Thursday, August 17, 2006

Over 50? - No Flu Vaccine for you!

Is this good social policy? :

The question is raised in a provocative report by two government scientists about who should get scarce medical resources. They argue that the standard policy for flu vaccinations that favors older men and women over younger adults should be changed in preparation for a possible pandemic of avian flu.

Ordinarily, people over 65 and those who have chronic illnesses are given priority. As a group, they are the most vulnerable. Protecting the most vulnerable saves the most lives.

But avian flu is not an ordinary flu. Chances are, it will never turn into a global catastrophe, but if it did, some researchers speculate that it could lead to 90 million cases and 1.9 million deaths. There is no way to manufacture enough vaccine in time to protect everyone in the United States. So who should get the potentially lifesaving vaccine?

"This is a tragic choice," says bioethicist Ezekiel J. Emanuel at the National Institutes of Health, who with his colleague Alan Wertheimer suggested an alternative policy in a report in the May 12 edition of Science magazine.

Both the rebel authors and the traditionalists (that is, the government's National Vaccine Advisory Committee and the Advisory Committee on Immunization Practices) would give top priority to those working to manufacture and distribute the vaccine and to front-line health care professionals. And both would give preference to key government leaders. The fight is over what's left for the general public.

The rebels challenge the principle of saving the most lives. What about saving people with the most years yet to live?

Their formula is based on the principle that all people deserve the chance to live out their lives and grow old -- especially teenagers and young adults who have survived childhood and face many decades ahead. Twenty-year-olds, for example, are more "valued than 1-year-olds because the older individuals have more developed interests, hopes and plans but have not had an opportunity to realize them," write the authors.

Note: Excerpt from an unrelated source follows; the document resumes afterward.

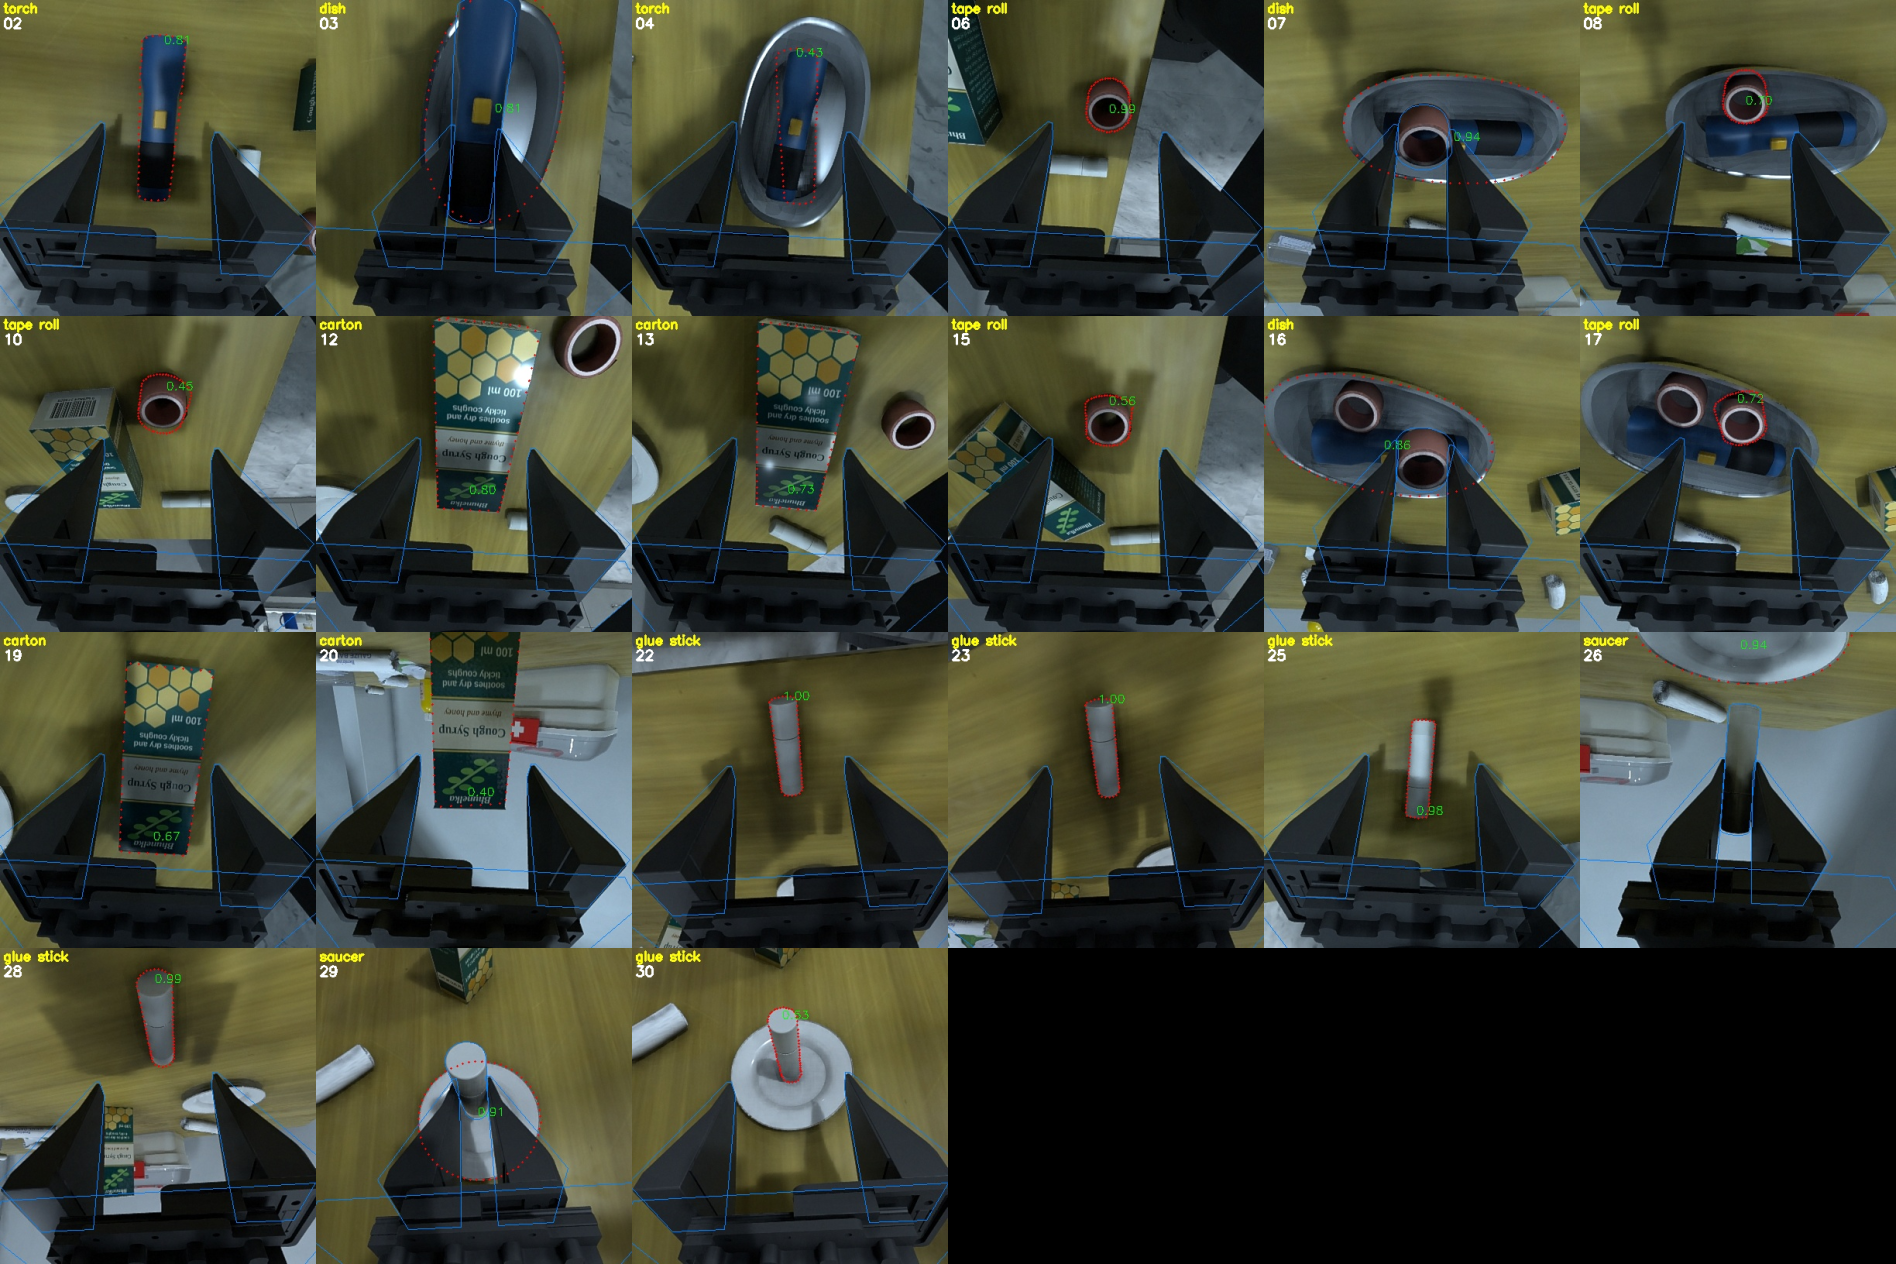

Presumably, really older individuals -- those over 65 -- have had all the opportunities they need to realize their hopes and plans and interests -- so they are less valued than 20-year-olds.

In the new formula, the winning age cohort in the vaccine rationing sweepstakes would be healthy people 13 to 40. Next in line would be those 7 to 12 and people 41 to 50. After 50, forget it!



1 comment:

Kevin T. Keith said...

In technical terms, they are seeking to maximize life-years saved, with an adjustment to favor maximal opportunity for preference satisfaction. (This is different from "Quality-Adjusted Life Years", but incorporates a similar ethos - maximizing what is good in people's lives rather than mere numbers of lives or numbers of years.) I'm a bit surprised that their main age range is as wide as it is (and very depressed that I'm just outside of it - suggesting that my opportunities for preference satisfaction are now on a downhill slope!), as well as by the fact that their cutoff point eliminates over 27% of the US population (12.3% of males and 15.0% of females). But what is really interesting is that they are coming out publicly with a recommendation to rank lives by quantitative expected benefit from treatment - a proposition that (as seen in the debate over QALYs) has usually met with great resistance.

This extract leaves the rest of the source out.